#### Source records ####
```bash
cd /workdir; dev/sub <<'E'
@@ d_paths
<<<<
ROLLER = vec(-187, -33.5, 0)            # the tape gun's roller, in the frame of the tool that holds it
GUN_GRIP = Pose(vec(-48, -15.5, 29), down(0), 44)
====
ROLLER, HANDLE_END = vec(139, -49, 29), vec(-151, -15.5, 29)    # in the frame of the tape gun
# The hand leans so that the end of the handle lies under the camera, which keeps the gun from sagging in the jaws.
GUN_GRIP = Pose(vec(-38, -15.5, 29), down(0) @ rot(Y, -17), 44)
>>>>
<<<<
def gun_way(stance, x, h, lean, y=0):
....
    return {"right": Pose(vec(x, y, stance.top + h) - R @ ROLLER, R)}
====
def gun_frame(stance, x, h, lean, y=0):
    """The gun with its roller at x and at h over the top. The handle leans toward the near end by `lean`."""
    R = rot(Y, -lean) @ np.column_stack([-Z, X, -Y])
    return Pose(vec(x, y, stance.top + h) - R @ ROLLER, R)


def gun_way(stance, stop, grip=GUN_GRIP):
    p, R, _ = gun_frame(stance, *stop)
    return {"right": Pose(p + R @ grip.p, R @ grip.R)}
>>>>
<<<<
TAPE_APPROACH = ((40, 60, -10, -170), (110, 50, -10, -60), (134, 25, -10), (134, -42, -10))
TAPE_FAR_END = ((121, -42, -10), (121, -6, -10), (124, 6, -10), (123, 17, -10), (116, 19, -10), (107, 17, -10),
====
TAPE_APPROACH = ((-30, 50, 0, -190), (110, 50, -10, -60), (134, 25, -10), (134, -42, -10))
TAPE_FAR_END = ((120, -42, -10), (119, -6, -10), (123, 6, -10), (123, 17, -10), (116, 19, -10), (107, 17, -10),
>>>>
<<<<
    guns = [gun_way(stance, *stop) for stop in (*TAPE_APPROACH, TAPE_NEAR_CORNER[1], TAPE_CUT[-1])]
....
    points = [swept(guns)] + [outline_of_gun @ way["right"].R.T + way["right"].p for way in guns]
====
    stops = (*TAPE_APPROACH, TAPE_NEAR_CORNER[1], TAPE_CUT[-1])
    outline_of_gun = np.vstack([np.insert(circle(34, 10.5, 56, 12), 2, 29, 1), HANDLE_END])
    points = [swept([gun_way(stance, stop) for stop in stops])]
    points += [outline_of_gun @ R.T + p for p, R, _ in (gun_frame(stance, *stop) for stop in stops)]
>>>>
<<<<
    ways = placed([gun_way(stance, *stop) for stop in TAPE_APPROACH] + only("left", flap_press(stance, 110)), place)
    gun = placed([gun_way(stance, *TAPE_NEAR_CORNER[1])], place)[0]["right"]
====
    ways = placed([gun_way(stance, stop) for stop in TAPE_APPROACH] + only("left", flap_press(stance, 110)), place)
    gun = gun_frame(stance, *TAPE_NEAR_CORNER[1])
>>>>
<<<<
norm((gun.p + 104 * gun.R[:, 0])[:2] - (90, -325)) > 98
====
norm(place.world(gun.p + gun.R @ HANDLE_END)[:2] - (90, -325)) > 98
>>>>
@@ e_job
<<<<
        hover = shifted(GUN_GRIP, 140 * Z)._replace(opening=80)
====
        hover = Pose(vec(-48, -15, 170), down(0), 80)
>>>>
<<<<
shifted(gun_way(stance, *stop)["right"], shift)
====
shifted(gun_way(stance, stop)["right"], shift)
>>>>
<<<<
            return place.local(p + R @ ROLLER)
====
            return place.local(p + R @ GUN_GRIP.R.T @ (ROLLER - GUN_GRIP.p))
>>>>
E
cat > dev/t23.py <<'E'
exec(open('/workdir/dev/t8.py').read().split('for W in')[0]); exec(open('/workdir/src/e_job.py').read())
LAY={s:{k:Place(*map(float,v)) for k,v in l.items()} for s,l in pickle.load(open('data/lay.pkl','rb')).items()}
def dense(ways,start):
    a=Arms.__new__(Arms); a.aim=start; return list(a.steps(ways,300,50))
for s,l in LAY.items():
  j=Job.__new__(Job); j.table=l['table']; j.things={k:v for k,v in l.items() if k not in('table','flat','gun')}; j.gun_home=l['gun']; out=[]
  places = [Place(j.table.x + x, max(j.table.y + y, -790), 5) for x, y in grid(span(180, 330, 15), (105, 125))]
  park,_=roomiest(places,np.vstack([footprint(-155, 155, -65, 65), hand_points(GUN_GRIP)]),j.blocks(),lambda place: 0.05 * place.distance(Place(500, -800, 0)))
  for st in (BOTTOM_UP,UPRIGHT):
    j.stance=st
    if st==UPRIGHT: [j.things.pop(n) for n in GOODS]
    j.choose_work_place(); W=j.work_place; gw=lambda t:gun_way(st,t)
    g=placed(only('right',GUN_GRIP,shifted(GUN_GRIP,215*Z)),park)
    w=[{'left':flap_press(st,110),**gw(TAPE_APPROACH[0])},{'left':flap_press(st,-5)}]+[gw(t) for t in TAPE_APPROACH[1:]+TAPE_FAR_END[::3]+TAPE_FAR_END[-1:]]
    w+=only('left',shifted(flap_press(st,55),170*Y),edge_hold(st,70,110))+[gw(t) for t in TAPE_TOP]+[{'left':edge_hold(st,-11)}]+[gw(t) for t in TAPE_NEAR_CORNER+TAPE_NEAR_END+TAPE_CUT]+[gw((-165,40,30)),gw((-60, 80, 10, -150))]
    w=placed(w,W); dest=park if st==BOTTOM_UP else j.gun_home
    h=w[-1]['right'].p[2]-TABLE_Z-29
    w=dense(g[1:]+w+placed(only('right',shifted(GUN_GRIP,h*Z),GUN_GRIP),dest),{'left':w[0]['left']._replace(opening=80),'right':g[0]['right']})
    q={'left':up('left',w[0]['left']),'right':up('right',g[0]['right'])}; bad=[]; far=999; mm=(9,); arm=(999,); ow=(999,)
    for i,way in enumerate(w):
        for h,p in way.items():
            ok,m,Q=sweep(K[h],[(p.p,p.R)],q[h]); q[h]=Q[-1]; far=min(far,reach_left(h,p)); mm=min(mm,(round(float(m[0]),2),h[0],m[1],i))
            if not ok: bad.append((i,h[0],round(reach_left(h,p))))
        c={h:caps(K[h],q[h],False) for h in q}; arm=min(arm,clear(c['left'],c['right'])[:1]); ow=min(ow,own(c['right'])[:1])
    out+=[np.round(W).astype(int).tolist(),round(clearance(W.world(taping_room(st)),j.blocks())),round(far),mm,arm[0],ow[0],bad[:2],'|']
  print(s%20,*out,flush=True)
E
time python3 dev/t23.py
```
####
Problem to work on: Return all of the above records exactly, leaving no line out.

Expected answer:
```bash
cd /workdir; dev/sub <<'E'
@@ d_paths
<<<<
ROLLER = vec(-187, -33.5, 0)            # the tape gun's roller, in the frame of the tool that holds it
GUN_GRIP = Pose(vec(-48, -15.5, 29), down(0), 44)
====
ROLLER, HANDLE_END = vec(139, -49, 29), vec(-151, -15.5, 29)    # in the frame of the tape gun
# The hand leans so that the end of the handle lies under the camera, which keeps the gun from sagging in the jaws.
GUN_GRIP = Pose(vec(-38, -15.5, 29), down(0) @ rot(Y, -17), 44)
>>>>
<<<<
def gun_way(stance, x, h, lean, y=0):
....
    return {"right": Pose(vec(x, y, stance.top + h) - R @ ROLLER, R)}
====
def gun_frame(stance, x, h, lean, y=0):
    """The gun with its roller at x and at h over the top. The handle leans toward the near end by `lean`."""
    R = rot(Y, -lean) @ np.column_stack([-Z, X, -Y])
    return Pose(vec(x, y, stance.top + h) - R @ ROLLER, R)


def gun_way(stance, stop, grip=GUN_GRIP):
    p, R, _ = gun_frame(stance, *stop)
    return {"right": Pose(p + R @ grip.p, R @ grip.R)}
>>>>
<<<<
TAPE_APPROACH = ((40, 60, -10, -170), (110, 50, -10, -60), (134, 25, -10), (134, -42, -10))
TAPE_FAR_END = ((121, -42, -10), (121, -6, -10), (124, 6, -10), (123, 17, -10), (116, 19, -10), (107, 17, -10),
====
TAPE_APPROACH = ((-30, 50, 0, -190), (110, 50, -10, -60), (134, 25, -10), (134, -42, -10))
TAPE_FAR_END = ((120, -42, -10), (119, -6, -10), (123, 6, -10), (123, 17, -10), (116, 19, -10), (107, 17, -10),
>>>>
<<<<
    guns = [gun_way(stance, *stop) for stop in (*TAPE_APPROACH, TAPE_NEAR_CORNER[1], TAPE_CUT[-1])]
....
    points = [swept(guns)] + [outline_of_gun @ way["right"].R.T + way["right"].p for way in guns]
====
    stops = (*TAPE_APPROACH, TAPE_NEAR_CORNER[1], TAPE_CUT[-1])
    outline_of_gun = np.vstack([np.insert(circle(34, 10.5, 56, 12), 2, 29, 1), HANDLE_END])
    points = [swept([gun_way(stance, stop) for stop in stops])]
    points += [outline_of_gun @ R.T + p for p, R, _ in (gun_frame(stance, *stop) for stop in stops)]
>>>>
<<<<
    ways = placed([gun_way(stance, *stop) for stop in TAPE_APPROACH] + only("left", flap_press(stance, 110)), place)
    gun = placed([gun_way(stance, *TAPE_NEAR_CORNER[1])], place)[0]["right"]
====
    ways = placed([gun_way(stance, stop) for stop in TAPE_APPROACH] + only("left", flap_press(stance, 110)), place)
    gun = gun_frame(stance, *TAPE_NEAR_CORNER[1])
>>>>
<<<<
norm((gun.p + 104 * gun.R[:, 0])[:2] - (90, -325)) > 98
====
norm(place.world(gun.p + gun.R @ HANDLE_END)[:2] - (90, -325)) > 98
>>>>
@@ e_job
<<<<
        hover = shifted(GUN_GRIP, 140 * Z)._replace(opening=80)
====
        hover = Pose(vec(-48, -15, 170), down(0), 80)
>>>>
<<<<
shifted(gun_way(stance, *stop)["right"], shift)
====
shifted(gun_way(stance, stop)["right"], shift)
>>>>
<<<<
            return place.local(p + R @ ROLLER)
====
            return place.local(p + R @ GUN_GRIP.R.T @ (ROLLER - GUN_GRIP.p))
>>>>
E
cat > dev/t23.py <<'E'
exec(open('/workdir/dev/t8.py').read().split('for W in')[0]); exec(open('/workdir/src/e_job.py').read())
LAY={s:{k:Place(*map(float,v)) for k,v in l.items()} for s,l in pickle.load(open('data/lay.pkl','rb')).items()}
def dense(ways,start):
    a=Arms.__new__(Arms); a.aim=start; return list(a.steps(ways,300,50))
for s,l in LAY.items():
  j=Job.__new__(Job); j.table=l['table']; j.things={k:v for k,v in l.items() if k not in('table','flat','gun')}; j.gun_home=l['gun']; out=[]
  places = [Place(j.table.x + x, max(j.table.y + y, -790), 5) for x, y in grid(span(180, 330, 15), (105, 125))]
  park,_=roomiest(places,np.vstack([footprint(-155, 155, -65, 65), hand_points(GUN_GRIP)]),j.blocks(),lambda place: 0.05 * place.distance(Place(500, -800, 0)))
  for st in (BOTTOM_UP,UPRIGHT):
    j.stance=st
    if st==UPRIGHT: [j.things.pop(n) for n in GOODS]
    j.choose_work_place(); W=j.work_place; gw=lambda t:gun_way(st,t)
    g=placed(only('right',GUN_GRIP,shifted(GUN_GRIP,215*Z)),park)
    w=[{'left':flap_press(st,110),**gw(TAPE_APPROACH[0])},{'left':flap_press(st,-5)}]+[gw(t) for t in TAPE_APPROACH[1:]+TAPE_FAR_END[::3]+TAPE_FAR_END[-1:]]
    w+=only('left',shifted(flap_press(st,55),170*Y),edge_hold(st,70,110))+[gw(t) for t in TAPE_TOP]+[{'left':edge_hold(st,-11)}]+[gw(t) for t in TAPE_NEAR_CORNER+TAPE_NEAR_END+TAPE_CUT]+[gw((-165,40,30)),gw((-60, 80, 10, -150))]
    w=placed(w,W); dest=park if st==BOTTOM_UP else j.gun_home
    h=w[-1]['right'].p[2]-TABLE_Z-29
    w=dense(g[1:]+w+placed(only('right',shifted(GUN_GRIP,h*Z),GUN_GRIP),dest),{'left':w[0]['left']._replace(opening=80),'right':g[0]['right']})
    q={'left':up('left',w[0]['left']),'right':up('right',g[0]['right'])}; bad=[]; far=999; mm=(9,); arm=(999,); ow=(999,)
    for i,way in enumerate(w):
        for h,p in way.items():
            ok,m,Q=sweep(K[h],[(p.p,p.R)],q[h]); q[h]=Q[-1]; far=min(far,reach_left(h,p)); mm=min(mm,(round(float(m[0]),2),h[0],m[1],i))
            if not ok: bad.append((i,h[0],round(reach_left(h,p))))
        c={h:caps(K[h],q[h],False) for h in q}; arm=min(arm,clear(c['left'],c['right'])[:1]); ow=min(ow,own(c['right'])[:1])
    out+=[np.round(W).astype(int).tolist(),round(clearance(W.world(taping_room(st)),j.blocks())),round(far),mm,arm[0],ow[0],bad[:2],'|']
  print(s%20,*out,flush=True)
E
time python3 dev/t23.py
```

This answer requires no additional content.